Nonadiabatic transition paths from quantum jump trajectories

TL;DR

This paper introduces a method combining Transition Path Theory with quantum jump trajectories to analyze rare reactive pathways in open quantum systems, revealing how conical intersection geometry influences relaxation mechanisms.

Contribution

It extends classical reactive path concepts to quantum systems, providing new insights into nonadiabatic dynamics and the role of system geometry in relaxation processes.

Findings

Geometry of conical intersections affects transition state character.

Relaxation pathways depend on diabatic coupling strength.
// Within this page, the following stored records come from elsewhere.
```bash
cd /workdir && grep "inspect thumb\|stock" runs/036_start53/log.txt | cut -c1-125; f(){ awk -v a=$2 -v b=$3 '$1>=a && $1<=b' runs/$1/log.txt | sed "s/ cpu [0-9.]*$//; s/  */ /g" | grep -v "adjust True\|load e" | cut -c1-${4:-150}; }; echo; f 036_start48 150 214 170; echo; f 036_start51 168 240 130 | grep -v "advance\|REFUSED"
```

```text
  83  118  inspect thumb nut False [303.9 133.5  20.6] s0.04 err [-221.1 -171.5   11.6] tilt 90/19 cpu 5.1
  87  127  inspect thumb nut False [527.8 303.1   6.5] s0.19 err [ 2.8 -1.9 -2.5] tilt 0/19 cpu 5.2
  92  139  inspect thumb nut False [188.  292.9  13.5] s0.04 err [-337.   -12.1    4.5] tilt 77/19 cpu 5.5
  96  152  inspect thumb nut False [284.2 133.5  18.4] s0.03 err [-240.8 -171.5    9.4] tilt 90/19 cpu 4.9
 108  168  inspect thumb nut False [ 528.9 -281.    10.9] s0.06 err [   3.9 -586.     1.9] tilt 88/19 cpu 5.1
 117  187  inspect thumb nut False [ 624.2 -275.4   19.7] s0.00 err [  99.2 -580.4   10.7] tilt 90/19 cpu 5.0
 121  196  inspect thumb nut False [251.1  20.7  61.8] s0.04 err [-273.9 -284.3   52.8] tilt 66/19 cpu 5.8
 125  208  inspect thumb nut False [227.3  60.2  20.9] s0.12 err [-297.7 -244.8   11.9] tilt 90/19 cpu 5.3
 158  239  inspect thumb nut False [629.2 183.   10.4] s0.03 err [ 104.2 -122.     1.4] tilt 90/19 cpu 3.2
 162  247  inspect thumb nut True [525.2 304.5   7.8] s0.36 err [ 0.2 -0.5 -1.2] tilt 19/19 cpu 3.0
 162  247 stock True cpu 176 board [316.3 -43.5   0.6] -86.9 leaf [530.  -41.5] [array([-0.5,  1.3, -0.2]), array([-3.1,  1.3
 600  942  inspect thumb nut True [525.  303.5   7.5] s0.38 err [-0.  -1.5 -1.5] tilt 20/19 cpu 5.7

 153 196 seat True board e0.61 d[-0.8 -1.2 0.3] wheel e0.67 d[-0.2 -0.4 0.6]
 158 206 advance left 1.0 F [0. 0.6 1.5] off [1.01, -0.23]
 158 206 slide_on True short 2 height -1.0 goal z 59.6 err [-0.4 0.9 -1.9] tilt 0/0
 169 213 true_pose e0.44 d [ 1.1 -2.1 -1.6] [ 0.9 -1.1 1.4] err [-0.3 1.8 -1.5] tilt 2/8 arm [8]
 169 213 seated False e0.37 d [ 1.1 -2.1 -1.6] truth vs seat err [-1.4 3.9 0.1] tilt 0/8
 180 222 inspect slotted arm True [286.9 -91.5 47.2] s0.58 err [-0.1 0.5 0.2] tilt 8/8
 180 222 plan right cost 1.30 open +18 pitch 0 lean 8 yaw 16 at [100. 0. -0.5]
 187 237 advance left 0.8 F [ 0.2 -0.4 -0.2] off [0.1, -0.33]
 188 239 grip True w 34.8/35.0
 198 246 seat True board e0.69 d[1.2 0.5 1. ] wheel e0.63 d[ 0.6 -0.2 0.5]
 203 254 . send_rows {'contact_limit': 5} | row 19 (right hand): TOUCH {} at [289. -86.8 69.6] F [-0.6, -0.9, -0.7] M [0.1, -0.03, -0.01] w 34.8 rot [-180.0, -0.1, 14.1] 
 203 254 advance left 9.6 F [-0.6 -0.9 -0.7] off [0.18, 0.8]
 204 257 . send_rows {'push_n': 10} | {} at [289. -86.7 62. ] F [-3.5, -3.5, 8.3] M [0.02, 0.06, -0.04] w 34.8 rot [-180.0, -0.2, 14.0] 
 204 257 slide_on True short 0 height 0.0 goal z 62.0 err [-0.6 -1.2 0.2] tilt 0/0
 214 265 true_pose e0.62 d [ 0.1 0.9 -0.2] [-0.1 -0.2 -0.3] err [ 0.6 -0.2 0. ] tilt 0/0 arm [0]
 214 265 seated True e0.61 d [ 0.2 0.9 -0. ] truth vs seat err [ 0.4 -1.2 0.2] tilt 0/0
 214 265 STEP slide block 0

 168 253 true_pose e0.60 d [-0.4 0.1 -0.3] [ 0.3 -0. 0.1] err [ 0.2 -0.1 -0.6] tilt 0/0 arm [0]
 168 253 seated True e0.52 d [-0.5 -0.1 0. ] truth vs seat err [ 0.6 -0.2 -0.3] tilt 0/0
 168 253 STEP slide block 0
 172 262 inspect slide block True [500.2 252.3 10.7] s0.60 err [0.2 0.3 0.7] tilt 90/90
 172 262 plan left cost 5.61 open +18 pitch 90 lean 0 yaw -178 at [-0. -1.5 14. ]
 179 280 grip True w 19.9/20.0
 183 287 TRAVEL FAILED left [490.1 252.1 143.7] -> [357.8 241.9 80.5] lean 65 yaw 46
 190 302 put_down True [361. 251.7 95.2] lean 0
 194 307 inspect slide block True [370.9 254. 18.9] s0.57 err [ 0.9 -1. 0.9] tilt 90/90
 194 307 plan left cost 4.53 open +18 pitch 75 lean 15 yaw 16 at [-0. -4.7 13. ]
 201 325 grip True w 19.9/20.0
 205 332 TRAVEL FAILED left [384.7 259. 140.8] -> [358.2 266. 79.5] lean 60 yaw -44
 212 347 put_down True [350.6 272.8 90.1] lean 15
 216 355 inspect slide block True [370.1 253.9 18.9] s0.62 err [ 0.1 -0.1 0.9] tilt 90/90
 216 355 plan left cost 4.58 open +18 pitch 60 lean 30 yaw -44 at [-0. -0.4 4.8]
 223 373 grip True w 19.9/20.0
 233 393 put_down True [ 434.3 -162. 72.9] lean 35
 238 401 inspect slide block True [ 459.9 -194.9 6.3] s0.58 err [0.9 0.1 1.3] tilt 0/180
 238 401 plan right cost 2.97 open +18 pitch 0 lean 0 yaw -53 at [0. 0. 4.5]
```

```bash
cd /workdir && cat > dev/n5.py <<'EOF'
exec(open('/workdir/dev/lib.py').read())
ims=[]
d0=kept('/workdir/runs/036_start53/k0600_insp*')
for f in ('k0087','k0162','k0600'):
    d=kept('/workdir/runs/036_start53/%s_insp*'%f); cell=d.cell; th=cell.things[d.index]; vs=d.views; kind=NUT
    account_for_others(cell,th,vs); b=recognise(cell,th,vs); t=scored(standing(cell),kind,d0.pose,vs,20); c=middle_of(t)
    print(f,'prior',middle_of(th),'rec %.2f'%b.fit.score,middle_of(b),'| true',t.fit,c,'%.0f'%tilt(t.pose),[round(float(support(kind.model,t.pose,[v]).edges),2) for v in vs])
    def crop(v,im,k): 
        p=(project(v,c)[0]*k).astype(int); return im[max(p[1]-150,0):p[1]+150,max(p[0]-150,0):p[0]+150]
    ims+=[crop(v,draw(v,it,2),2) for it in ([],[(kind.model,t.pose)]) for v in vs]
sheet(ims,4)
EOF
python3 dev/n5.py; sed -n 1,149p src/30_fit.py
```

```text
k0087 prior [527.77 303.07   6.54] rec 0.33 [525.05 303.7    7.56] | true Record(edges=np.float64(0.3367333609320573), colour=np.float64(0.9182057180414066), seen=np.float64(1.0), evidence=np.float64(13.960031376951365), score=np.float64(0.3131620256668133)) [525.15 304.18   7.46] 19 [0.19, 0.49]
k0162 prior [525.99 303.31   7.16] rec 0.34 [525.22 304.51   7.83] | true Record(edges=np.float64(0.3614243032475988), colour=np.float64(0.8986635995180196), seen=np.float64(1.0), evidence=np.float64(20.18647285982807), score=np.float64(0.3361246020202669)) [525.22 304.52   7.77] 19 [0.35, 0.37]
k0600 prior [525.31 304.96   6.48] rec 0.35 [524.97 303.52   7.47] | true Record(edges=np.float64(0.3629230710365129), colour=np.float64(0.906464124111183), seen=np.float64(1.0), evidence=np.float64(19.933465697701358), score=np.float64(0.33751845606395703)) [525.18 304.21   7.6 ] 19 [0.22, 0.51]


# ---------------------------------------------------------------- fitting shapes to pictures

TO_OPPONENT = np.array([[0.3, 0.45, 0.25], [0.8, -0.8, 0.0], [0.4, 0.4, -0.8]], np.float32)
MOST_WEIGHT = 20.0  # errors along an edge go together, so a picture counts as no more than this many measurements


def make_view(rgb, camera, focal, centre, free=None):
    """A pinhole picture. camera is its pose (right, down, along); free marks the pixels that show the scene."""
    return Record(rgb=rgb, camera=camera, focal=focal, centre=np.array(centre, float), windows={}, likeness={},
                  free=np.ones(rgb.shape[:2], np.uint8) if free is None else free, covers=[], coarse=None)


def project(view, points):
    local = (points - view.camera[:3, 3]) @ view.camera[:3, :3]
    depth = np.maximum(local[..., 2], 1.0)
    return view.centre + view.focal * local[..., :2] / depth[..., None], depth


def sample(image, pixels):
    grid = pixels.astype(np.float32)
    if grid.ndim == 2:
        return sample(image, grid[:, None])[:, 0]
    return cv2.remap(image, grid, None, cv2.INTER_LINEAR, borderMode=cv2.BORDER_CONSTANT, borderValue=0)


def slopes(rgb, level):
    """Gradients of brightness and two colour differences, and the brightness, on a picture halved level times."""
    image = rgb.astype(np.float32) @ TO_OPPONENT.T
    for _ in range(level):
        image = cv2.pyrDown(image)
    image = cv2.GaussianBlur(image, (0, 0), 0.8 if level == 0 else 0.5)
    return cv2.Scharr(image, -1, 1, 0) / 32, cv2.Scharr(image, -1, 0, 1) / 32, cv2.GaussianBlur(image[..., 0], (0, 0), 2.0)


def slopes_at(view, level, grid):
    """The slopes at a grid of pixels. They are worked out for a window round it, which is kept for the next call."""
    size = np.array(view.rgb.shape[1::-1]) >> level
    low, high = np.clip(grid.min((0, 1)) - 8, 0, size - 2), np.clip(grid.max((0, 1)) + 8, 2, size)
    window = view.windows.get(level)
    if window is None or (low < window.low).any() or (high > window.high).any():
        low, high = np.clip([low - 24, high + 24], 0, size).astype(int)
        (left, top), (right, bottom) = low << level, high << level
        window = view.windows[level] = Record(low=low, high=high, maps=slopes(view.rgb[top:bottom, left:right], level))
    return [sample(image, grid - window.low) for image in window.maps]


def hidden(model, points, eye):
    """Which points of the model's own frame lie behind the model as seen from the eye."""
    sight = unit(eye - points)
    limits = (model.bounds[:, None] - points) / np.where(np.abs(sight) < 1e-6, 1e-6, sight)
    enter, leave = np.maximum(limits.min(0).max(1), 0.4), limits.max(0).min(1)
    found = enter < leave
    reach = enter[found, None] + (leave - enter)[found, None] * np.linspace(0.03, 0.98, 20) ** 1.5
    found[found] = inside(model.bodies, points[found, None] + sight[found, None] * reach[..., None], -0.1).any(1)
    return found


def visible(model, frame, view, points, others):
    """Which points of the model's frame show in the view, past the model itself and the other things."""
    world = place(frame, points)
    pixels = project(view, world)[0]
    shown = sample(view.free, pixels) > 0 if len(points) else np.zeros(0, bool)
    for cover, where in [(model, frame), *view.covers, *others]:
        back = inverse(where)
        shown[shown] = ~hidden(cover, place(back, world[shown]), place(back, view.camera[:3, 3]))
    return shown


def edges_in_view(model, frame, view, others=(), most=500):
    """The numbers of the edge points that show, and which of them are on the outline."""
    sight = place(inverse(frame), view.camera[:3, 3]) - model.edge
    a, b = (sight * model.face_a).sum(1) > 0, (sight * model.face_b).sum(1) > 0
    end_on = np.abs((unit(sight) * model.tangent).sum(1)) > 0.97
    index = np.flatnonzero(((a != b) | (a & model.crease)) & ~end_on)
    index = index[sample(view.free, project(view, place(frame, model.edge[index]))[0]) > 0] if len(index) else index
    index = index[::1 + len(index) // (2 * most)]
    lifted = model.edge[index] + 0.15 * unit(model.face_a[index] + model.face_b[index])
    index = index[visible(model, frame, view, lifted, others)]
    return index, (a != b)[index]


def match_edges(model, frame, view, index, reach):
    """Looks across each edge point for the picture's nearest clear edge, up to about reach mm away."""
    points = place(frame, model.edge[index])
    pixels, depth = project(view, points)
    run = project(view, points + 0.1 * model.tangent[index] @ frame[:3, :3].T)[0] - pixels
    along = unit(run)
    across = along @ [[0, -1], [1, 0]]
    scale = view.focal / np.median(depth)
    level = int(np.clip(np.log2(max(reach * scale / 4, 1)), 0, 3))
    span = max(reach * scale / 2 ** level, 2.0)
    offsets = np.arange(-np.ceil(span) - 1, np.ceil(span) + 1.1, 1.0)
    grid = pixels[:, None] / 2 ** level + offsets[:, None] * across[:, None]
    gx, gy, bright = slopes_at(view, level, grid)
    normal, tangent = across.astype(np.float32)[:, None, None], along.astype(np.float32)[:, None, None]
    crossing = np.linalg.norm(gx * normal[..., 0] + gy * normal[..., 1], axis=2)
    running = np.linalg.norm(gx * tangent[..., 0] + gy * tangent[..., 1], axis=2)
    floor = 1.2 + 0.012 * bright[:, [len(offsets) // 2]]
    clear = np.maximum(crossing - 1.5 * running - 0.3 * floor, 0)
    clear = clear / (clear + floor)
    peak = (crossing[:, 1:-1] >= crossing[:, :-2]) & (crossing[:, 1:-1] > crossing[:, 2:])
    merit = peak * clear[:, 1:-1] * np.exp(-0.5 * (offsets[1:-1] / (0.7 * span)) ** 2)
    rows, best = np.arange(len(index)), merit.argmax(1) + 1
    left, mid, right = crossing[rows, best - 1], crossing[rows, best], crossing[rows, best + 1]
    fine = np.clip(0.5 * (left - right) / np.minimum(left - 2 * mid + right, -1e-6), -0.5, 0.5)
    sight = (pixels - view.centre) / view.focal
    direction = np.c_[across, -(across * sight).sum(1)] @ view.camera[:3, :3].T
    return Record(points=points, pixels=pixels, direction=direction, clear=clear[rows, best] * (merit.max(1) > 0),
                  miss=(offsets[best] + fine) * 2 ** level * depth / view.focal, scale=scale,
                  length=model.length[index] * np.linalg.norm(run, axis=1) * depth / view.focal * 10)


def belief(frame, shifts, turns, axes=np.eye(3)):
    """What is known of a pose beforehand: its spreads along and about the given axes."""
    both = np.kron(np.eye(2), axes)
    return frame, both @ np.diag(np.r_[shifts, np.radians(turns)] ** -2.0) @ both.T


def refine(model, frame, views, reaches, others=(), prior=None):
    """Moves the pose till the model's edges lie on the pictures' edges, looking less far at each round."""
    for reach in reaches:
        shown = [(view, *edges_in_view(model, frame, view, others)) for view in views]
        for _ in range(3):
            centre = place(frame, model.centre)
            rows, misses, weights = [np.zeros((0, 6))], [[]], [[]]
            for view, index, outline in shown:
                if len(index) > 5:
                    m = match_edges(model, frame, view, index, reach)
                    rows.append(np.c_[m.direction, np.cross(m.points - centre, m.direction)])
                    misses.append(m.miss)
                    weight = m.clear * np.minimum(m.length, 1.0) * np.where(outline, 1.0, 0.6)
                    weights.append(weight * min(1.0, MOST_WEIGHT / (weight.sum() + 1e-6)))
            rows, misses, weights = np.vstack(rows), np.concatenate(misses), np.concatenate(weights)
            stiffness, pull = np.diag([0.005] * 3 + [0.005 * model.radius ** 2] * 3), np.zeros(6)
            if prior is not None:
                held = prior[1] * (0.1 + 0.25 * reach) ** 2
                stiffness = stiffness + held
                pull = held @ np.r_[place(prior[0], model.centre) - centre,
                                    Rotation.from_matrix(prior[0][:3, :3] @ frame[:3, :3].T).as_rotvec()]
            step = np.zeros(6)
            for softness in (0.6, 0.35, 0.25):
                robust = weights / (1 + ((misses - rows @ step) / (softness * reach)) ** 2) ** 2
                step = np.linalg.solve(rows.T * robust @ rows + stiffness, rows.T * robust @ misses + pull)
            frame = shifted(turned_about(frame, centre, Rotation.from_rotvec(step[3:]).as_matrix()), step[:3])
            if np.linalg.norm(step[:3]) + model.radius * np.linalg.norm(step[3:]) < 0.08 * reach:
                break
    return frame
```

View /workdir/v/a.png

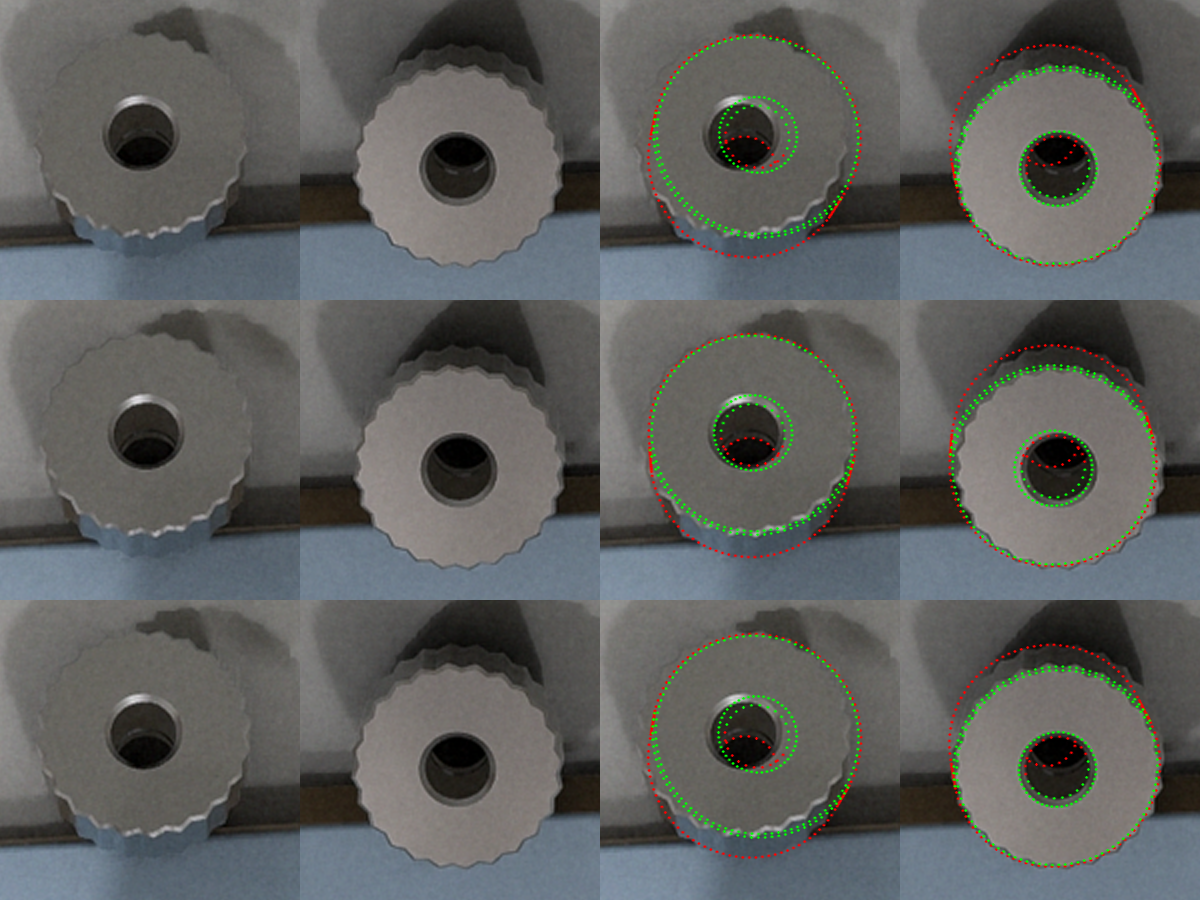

Method elucidates dominant reactive pathways and rates.

Abstract

We present a means of studying rare reactive pathways in open quantum systems using Transition Path Theory and ensembles of quantum jump trajectories. This approach allows for elucidation of reactive paths for dissipative, nonadiabatic dynamics when the system is embedded in a Markovian environment. We detail the dominant pathways and rates of thermally activated processes, as well as the relaxation pathways and photoyields following vertical excitation in a minimal model of a conical intersection. We find that the geometry of the conical intersection affects the electronic character of the transition state, as defined through a generalization of a committor function for a thermal barrier crossing event. Similarly, the geometry changes the mechanism of relaxation following a vertical excitation. Relaxation in models resulting from small diabatic coupling proceed through pathways dominated by pure dephasing, while those with large diabatic coupling proceed through pathways limited by dissipation. The perspective introduced here for the nonadiabatic dynamics of open quantum systems generalizes classical notions of reactive paths to fundamentally quantum mechanical processes.